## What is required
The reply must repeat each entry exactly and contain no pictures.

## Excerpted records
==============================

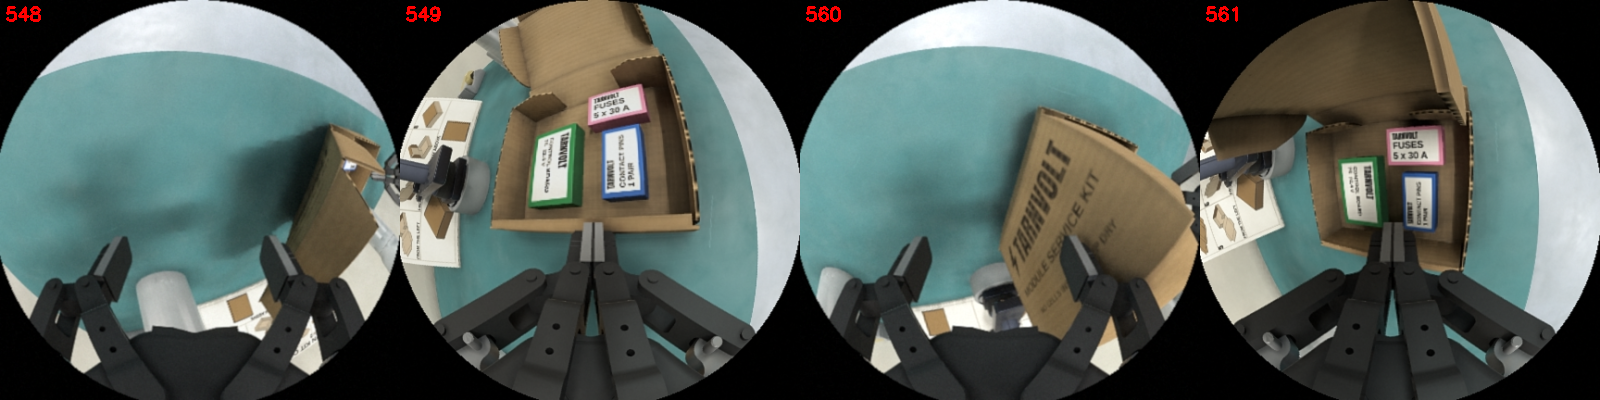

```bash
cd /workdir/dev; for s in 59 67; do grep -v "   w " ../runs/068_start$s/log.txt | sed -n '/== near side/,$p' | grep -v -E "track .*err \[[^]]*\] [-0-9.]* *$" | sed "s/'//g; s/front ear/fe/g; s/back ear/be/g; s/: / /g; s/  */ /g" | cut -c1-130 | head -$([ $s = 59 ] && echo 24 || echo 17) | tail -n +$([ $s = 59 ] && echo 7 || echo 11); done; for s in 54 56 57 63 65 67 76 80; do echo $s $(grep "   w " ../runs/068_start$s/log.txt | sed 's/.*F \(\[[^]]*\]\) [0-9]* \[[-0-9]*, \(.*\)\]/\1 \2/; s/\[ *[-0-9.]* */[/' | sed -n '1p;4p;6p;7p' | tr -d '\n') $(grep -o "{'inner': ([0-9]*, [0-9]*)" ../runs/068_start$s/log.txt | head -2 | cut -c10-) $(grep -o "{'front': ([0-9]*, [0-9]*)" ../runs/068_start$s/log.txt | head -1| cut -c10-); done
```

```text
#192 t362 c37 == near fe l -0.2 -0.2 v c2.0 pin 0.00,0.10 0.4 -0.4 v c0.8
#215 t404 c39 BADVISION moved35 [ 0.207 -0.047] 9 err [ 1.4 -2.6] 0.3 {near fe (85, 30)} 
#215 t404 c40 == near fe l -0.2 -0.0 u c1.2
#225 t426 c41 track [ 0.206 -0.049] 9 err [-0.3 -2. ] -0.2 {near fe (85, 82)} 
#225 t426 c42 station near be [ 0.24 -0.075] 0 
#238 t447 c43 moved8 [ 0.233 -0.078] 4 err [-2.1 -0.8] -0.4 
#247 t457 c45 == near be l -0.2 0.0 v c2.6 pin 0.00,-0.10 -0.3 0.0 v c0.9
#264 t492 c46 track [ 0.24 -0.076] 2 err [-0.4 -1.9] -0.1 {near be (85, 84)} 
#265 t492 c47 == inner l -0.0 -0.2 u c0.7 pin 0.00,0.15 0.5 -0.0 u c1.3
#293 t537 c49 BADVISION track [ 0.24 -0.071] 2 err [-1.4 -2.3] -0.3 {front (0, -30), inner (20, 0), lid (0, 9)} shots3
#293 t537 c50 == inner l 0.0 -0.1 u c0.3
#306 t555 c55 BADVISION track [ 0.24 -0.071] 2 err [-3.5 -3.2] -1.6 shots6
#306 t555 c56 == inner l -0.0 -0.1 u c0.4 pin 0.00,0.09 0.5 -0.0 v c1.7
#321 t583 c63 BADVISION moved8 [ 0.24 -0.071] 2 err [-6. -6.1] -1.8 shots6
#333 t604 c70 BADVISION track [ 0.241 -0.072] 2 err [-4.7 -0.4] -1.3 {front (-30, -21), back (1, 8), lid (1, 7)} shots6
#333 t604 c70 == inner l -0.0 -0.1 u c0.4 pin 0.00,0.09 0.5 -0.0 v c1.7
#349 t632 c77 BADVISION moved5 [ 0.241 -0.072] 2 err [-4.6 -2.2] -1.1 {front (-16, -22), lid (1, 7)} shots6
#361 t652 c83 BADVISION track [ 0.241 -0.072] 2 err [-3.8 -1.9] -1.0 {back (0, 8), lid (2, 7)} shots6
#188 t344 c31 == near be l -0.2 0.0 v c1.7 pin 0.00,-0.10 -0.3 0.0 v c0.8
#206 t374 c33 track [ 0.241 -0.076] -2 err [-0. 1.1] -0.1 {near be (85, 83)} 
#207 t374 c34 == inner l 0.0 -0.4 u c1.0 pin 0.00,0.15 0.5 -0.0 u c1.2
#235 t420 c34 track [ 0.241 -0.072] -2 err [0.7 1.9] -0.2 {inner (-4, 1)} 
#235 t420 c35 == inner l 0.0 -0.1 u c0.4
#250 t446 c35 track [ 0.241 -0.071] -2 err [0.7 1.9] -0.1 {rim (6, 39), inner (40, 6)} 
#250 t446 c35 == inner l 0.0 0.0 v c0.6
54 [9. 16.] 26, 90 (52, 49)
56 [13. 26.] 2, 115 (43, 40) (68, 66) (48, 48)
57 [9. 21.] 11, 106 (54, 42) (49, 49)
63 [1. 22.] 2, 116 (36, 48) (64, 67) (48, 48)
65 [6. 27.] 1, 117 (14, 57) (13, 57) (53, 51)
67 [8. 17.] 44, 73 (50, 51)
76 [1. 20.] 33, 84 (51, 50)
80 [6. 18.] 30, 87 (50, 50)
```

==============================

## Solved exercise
```bash
cd /workdir/dev; for s in 59 67; do grep -v "   w " ../runs/068_start$s/log.txt | sed -n '/== near side/,$p' | grep -v -E "track .*err \[[^]]*\] [-0-9.]* *$" | sed "s/'//g; s/front ear/fe/g; s/back ear/be/g; s/: / /g; s/  */ /g" | cut -c1-130 | head -$([ $s = 59 ] && echo 24 || echo 17) | tail -n +$([ $s = 59 ] && echo 7 || echo 11); done; for s in 54 56 57 63 65 67 76 80; do echo $s $(grep "   w " ../runs/068_start$s/log.txt | sed 's/.*F \(\[[^]]*\]\) [0-9]* \[[-0-9]*, \(.*\)\]/\1 \2/; s/\[ *[-0-9.]* */[/' | sed -n '1p;4p;6p;7p' | tr -d '\n') $(grep -o "{'inner': ([0-9]*, [0-9]*)" ../runs/068_start$s/log.txt | head -2 | cut -c10-) $(grep -o "{'front': ([0-9]*, [0-9]*)" ../runs/068_start$s/log.txt | head -1| cut -c10-); done
```

```text
#192 t362 c37 == near fe l -0.2 -0.2 v c2.0 pin 0.00,0.10 0.4 -0.4 v c0.8
#215 t404 c39 BADVISION moved35 [ 0.207 -0.047] 9 err [ 1.4 -2.6] 0.3 {near fe (85, 30)} 
#215 t404 c40 == near fe l -0.2 -0.0 u c1.2
#225 t426 c41 track [ 0.206 -0.049] 9 err [-0.3 -2. ] -0.2 {near fe (85, 82)} 
#225 t426 c42 station near be [ 0.24 -0.075] 0 
#238 t447 c43 moved8 [ 0.233 -0.078] 4 err [-2.1 -0.8] -0.4 
#247 t457 c45 == near be l -0.2 0.0 v c2.6 pin 0.00,-0.10 -0.3 0.0 v c0.9
#264 t492 c46 track [ 0.24 -0.076] 2 err [-0.4 -1.9] -0.1 {near be (85, 84)} 
#265 t492 c47 == inner l -0.0 -0.2 u c0.7 pin 0.00,0.15 0.5 -0.0 u c1.3
#293 t537 c49 BADVISION track [ 0.24 -0.071] 2 err [-1.4 -2.3] -0.3 {front (0, -30), inner (20, 0), lid (0, 9)} shots3
#293 t537 c50 == inner l 0.0 -0.1 u c0.3
#306 t555 c55 BADVISION track [ 0.24 -0.071] 2 err [-3.5 -3.2] -1.6 shots6
#306 t555 c56 == inner l -0.0 -0.1 u c0.4 pin 0.00,0.09 0.5 -0.0 v c1.7
#321 t583 c63 BADVISION moved8 [ 0.24 -0.071] 2 err [-6. -6.1] -1.8 shots6
#333 t604 c70 BADVISION track [ 0.241 -0.072] 2 err [-4.7 -0.4] -1.3 {front (-30, -21), back (1, 8), lid (1, 7)} shots6
#333 t604 c70 == inner l -0.0 -0.1 u c0.4 pin 0.00,0.09 0.5 -0.0 v c1.7
#349 t632 c77 BADVISION moved5 [ 0.241 -0.072] 2 err [-4.6 -2.2] -1.1 {front (-16, -22), lid (1, 7)} shots6
#361 t652 c83 BADVISION track [ 0.241 -0.072] 2 err [-3.8 -1.9] -1.0 {back (0, 8), lid (2, 7)} shots6
#188 t344 c31 == near be l -0.2 0.0 v c1.7 pin 0.00,-0.10 -0.3 0.0 v c0.8
#206 t374 c33 track [ 0.241 -0.076] -2 err [-0. 1.1] -0.1 {near be (85, 83)} 
#207 t374 c34 == inner l 0.0 -0.4 u c1.0 pin 0.00,0.15 0.5 -0.0 u c1.2
#235 t420 c34 track [ 0.241 -0.072] -2 err [0.7 1.9] -0.2 {inner (-4, 1)} 
#235 t420 c35 == inner l 0.0 -0.1 u c0.4
#250 t446 c35 track [ 0.241 -0.071] -2 err [0.7 1.9] -0.1 {rim (6, 39), inner (40, 6)} 
#250 t446 c35 == inner l 0.0 0.0 v c0.6
54 [9. 16.] 26, 90 (52, 49)
56 [13. 26.] 2, 115 (43, 40) (68, 66) (48, 48)
57 [9. 21.] 11, 106 (54, 42) (49, 49)
63 [1. 22.] 2, 116 (36, 48) (64, 67) (48, 48)
65 [6. 27.] 1, 117 (14, 57) (13, 57) (53, 51)
67 [8. 17.] 44, 73 (50, 51)
76 [1. 20.] 33, 84 (51, 50)
80 [6. 18.] 30, 87 (50, 50)
```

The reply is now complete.